Earthy, elegant, affordable, and nourishing, the healthful legume gets star billing in this comprehensive bean cookbook. More than 200 delectable recipesgathered from Aliza Green’s travels throughout the world as well as from famous chefs and restaurantsare accompanied by essential information on bean varieties and cooking methods. Two-color illustrations and charts accompany an international array of recipes for appetizers, soups, salads, entrees, sauces, snacks, and desserts.
Aliza Green, the Philadelphia-based cookbook author, journalist and pioneering chef, is the author of twelve highly successful cookbooks including Making Artisan Pasta, a step-by-step full color guide to making a world of fresh pasta. The book was selected by Cooking Light Magazine as one of its Top 100 Cookbooks of the Last 25 Years--quite an honor in a field of thousands! It was also named by the Washington Post as one of its top holiday cookbooks.

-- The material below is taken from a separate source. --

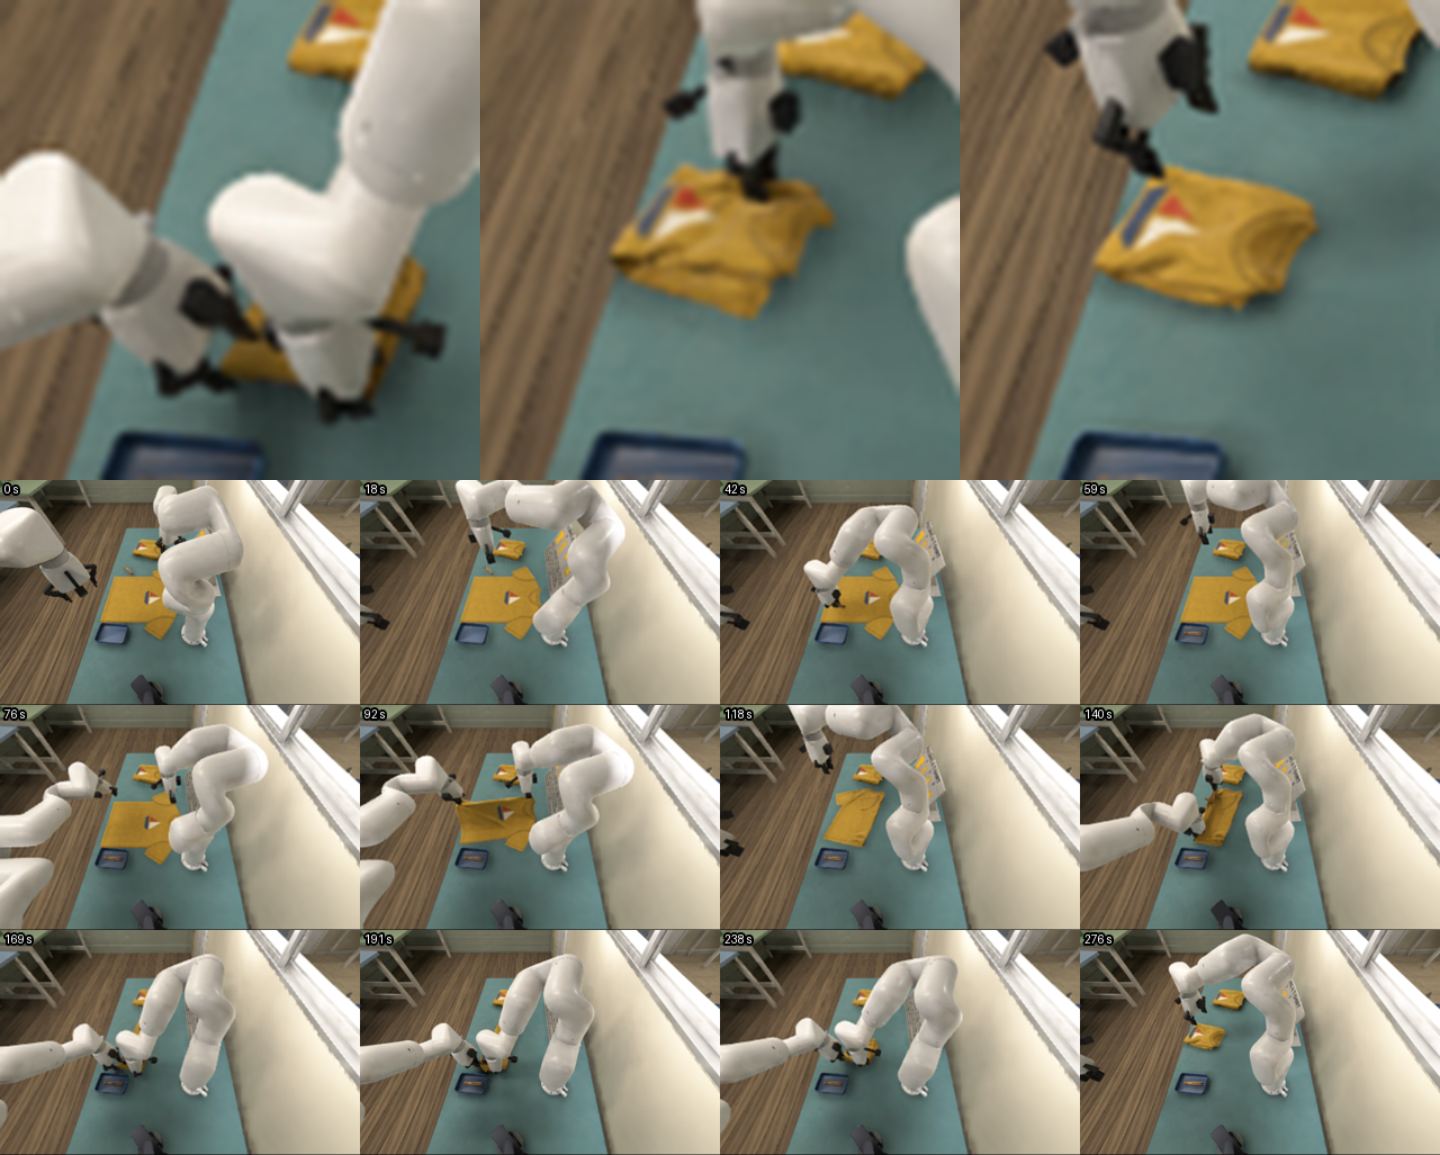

Green's most recent book, The Butcher's Apprentice, (Quarry Books, 2012) contains fascinating interviews with meat experts, ranchers, farmers, chefs, producers, even a hunter and a humane slaughterhouse designer. Interspersed are clear, full-color step by step techniques for cutting and trimming various types and cuts of meat and poultry that even the novice will be confident enough to try.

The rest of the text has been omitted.